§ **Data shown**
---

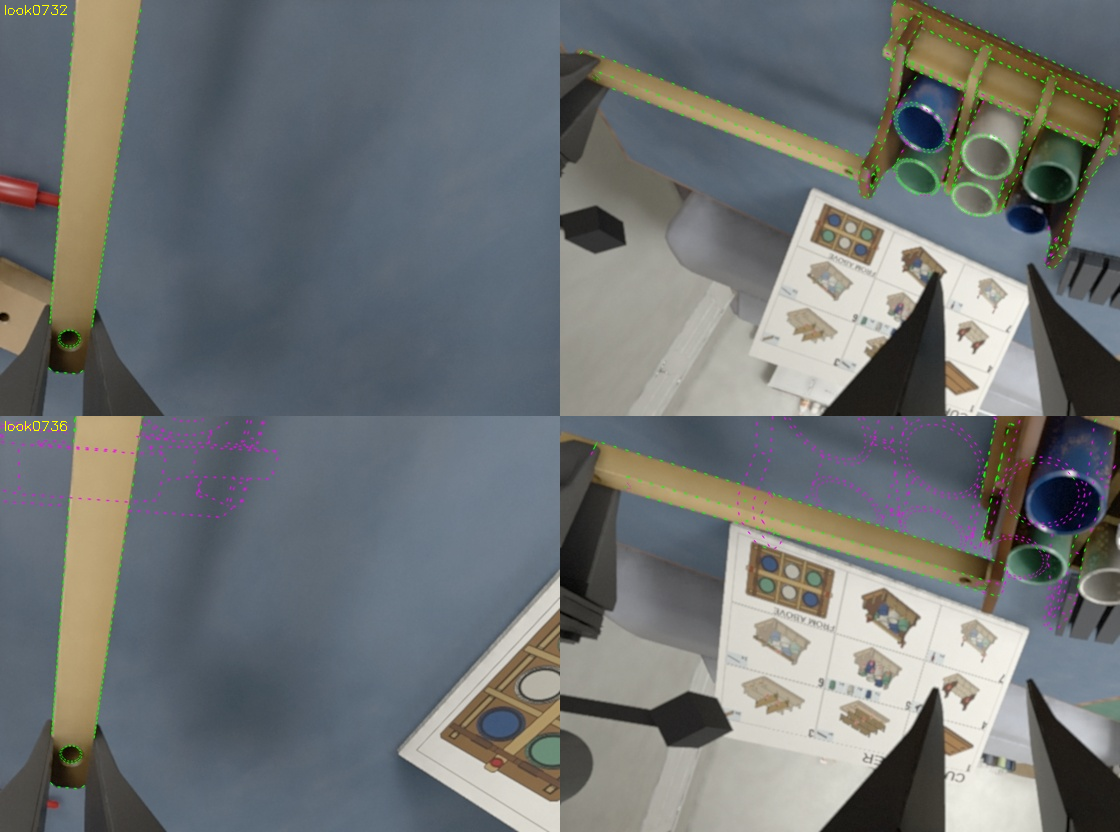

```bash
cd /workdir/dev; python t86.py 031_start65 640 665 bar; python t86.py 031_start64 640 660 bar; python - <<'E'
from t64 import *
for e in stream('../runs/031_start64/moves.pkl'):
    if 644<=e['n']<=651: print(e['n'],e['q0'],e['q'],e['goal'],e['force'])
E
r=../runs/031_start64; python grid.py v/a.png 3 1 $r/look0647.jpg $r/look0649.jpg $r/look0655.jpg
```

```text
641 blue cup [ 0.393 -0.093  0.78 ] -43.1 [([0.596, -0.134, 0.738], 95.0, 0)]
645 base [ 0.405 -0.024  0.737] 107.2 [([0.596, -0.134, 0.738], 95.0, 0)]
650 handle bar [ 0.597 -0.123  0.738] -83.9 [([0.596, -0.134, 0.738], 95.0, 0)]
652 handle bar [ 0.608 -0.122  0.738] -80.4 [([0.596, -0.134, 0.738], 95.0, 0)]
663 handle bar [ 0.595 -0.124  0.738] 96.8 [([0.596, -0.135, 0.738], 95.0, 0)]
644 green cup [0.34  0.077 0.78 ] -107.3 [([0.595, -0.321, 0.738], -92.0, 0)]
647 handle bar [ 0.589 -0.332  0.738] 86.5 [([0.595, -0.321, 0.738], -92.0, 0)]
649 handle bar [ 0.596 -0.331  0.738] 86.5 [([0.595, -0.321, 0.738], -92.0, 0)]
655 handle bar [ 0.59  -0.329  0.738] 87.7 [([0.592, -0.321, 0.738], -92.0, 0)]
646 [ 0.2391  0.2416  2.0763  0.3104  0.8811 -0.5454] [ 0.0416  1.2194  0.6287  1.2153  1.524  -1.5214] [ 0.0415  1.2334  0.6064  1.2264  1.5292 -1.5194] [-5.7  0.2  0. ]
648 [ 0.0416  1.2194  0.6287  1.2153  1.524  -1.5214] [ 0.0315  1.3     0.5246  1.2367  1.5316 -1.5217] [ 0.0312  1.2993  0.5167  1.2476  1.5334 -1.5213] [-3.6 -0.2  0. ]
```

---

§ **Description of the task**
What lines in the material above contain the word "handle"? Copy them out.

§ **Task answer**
650 handle bar [ 0.597 -0.123  0.738] -83.9 [([0.596, -0.134, 0.738], 95.0, 0)]
652 handle bar [ 0.608 -0.122  0.738] -80.4 [([0.596, -0.134, 0.738], 95.0, 0)]
663 handle bar [ 0.595 -0.124  0.738] 96.8 [([0.596, -0.135, 0.738], 95.0, 0)]
647 handle bar [ 0.589 -0.332  0.738] 86.5 [([0.595, -0.321, 0.738], -92.0, 0)]
649 handle bar [ 0.596 -0.331  0.738] 86.5 [([0.595, -0.321, 0.738], -92.0, 0)]
655 handle bar [ 0.59  -0.329  0.738] 87.7 [([0.592, -0.321, 0.738], -92.0, 0)]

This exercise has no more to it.